The station contains three platforms connected by a link bridge. Because the station used to serve as a terminus for the KTM Komuter service, only one track was needed for the service, used as a final stop for its southbound journey and the beginning of its northbound journey (like most Electric multiple units (EMUs), the KTM Komuter rolling stock is capable of moving backwards or forwards). However, all lines and platforms are currently in use.

The northbound trains stop at platform 1, a side platform directly adjoining the station building.
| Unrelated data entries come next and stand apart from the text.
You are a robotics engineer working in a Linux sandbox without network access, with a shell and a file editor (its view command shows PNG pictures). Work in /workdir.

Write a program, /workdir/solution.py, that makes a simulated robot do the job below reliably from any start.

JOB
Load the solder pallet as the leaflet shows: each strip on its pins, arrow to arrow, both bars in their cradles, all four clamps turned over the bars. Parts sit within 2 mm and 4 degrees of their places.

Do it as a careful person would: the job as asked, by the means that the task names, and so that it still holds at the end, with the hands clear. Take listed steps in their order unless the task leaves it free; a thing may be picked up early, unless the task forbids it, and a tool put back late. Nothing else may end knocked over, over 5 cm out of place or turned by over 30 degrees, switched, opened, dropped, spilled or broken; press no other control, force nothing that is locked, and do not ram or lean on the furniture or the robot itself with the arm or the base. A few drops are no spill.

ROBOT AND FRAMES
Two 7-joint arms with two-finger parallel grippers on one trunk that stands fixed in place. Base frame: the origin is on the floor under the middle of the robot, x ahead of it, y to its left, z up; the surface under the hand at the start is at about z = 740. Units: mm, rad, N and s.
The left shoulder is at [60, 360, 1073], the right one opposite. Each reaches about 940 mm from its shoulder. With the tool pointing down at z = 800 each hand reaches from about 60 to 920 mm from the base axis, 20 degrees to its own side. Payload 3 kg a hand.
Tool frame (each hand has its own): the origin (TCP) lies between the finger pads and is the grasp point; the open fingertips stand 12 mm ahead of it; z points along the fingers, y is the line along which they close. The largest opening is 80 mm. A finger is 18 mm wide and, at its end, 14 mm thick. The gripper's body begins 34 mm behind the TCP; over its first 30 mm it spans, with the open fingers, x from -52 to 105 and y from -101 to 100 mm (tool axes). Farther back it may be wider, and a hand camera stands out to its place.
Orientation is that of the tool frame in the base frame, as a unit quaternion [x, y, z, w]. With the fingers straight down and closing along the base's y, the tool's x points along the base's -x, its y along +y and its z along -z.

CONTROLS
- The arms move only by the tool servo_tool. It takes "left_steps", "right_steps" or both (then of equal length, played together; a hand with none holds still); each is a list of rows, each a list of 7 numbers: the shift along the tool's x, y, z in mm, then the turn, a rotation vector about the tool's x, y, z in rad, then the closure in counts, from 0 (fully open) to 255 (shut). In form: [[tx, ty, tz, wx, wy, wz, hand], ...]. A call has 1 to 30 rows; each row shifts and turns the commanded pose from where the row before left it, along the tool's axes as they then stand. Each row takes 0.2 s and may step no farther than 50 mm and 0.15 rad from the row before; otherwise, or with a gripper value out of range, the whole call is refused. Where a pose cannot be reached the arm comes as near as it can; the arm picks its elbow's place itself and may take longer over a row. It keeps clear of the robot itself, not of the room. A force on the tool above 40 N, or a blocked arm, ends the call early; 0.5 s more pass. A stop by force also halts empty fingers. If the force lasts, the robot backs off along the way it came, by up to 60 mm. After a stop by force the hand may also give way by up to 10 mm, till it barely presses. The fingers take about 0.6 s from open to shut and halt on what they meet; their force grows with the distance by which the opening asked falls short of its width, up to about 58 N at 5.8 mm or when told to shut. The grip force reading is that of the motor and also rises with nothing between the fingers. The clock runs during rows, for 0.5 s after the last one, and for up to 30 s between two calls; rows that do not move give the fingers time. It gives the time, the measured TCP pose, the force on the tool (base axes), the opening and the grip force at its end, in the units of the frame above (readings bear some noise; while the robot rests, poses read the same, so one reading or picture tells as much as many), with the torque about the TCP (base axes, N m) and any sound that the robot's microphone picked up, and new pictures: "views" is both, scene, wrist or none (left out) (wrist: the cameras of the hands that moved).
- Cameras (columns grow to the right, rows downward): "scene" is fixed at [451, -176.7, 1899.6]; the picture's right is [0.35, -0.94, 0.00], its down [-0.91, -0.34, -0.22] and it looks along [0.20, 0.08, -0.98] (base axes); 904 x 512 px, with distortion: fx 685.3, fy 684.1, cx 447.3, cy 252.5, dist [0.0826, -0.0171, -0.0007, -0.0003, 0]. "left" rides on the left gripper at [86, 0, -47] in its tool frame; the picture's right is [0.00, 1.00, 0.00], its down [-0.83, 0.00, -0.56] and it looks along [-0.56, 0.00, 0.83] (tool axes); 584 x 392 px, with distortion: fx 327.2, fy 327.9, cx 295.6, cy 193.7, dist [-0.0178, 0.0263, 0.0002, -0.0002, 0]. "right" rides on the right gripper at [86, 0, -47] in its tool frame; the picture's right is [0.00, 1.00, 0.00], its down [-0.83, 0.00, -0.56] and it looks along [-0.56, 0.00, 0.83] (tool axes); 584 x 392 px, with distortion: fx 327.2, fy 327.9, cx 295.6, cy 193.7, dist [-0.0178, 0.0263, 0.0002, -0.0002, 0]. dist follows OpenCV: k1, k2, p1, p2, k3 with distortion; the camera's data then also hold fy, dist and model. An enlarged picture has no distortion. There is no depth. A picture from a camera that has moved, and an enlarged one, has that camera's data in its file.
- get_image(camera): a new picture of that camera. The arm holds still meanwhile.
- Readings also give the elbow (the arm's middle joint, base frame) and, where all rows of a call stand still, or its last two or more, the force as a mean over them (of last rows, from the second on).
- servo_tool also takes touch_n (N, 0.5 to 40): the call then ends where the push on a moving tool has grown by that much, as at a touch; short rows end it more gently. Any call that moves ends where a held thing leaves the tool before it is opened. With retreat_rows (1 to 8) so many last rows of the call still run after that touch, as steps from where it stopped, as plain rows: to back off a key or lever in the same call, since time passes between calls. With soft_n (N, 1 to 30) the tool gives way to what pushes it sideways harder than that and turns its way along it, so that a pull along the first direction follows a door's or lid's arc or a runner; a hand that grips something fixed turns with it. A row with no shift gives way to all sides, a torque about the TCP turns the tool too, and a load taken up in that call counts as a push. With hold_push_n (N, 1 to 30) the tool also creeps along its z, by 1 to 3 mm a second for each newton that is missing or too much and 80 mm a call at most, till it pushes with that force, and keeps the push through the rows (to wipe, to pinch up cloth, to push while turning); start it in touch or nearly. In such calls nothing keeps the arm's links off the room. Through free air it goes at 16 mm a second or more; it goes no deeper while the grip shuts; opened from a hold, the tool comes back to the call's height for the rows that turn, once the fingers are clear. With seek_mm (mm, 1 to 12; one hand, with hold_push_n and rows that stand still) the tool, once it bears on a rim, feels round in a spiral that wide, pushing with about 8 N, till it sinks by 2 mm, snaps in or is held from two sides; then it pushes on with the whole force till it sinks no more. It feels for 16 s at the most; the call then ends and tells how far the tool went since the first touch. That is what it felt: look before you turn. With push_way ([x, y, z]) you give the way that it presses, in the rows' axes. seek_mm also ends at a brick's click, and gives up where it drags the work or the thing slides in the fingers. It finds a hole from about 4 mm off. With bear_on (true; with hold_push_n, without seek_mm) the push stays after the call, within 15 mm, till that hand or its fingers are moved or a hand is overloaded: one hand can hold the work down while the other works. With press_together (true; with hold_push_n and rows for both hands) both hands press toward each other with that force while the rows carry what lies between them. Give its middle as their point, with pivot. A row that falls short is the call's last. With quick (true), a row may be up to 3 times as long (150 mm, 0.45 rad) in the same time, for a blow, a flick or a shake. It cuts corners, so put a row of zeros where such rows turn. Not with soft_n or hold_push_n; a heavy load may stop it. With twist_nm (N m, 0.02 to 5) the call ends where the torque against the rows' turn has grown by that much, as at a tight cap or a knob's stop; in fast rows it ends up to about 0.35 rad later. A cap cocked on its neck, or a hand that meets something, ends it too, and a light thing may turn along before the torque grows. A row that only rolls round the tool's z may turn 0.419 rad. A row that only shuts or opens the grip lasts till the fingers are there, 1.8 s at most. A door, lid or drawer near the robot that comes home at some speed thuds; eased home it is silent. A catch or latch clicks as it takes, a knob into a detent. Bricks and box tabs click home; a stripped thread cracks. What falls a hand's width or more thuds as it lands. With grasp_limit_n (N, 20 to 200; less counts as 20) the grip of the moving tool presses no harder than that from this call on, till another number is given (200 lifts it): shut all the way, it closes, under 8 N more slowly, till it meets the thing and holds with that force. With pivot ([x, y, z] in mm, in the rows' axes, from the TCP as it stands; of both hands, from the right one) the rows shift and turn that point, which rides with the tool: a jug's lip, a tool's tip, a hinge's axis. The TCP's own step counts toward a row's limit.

Platforms 2 and 3 are situated on an island platform covered by a metal-framed and wooden shade, and serve southbound Komuter and ETS trains.

Platform 1 is currently not in service due to upgrading track and station upgrading works.

==Architecture==
The station is essentially fashioned in a simplistic form, consisting of an oblong-planned one storey station building containing station offices at the southern half of the station, and ticketing facilities and the passenger concourse in the northern half of the building; a brick-and-plaster entranceway was also included in its earlier iteration. The station features verandahs supported by carved wooden beams sporting curved motives.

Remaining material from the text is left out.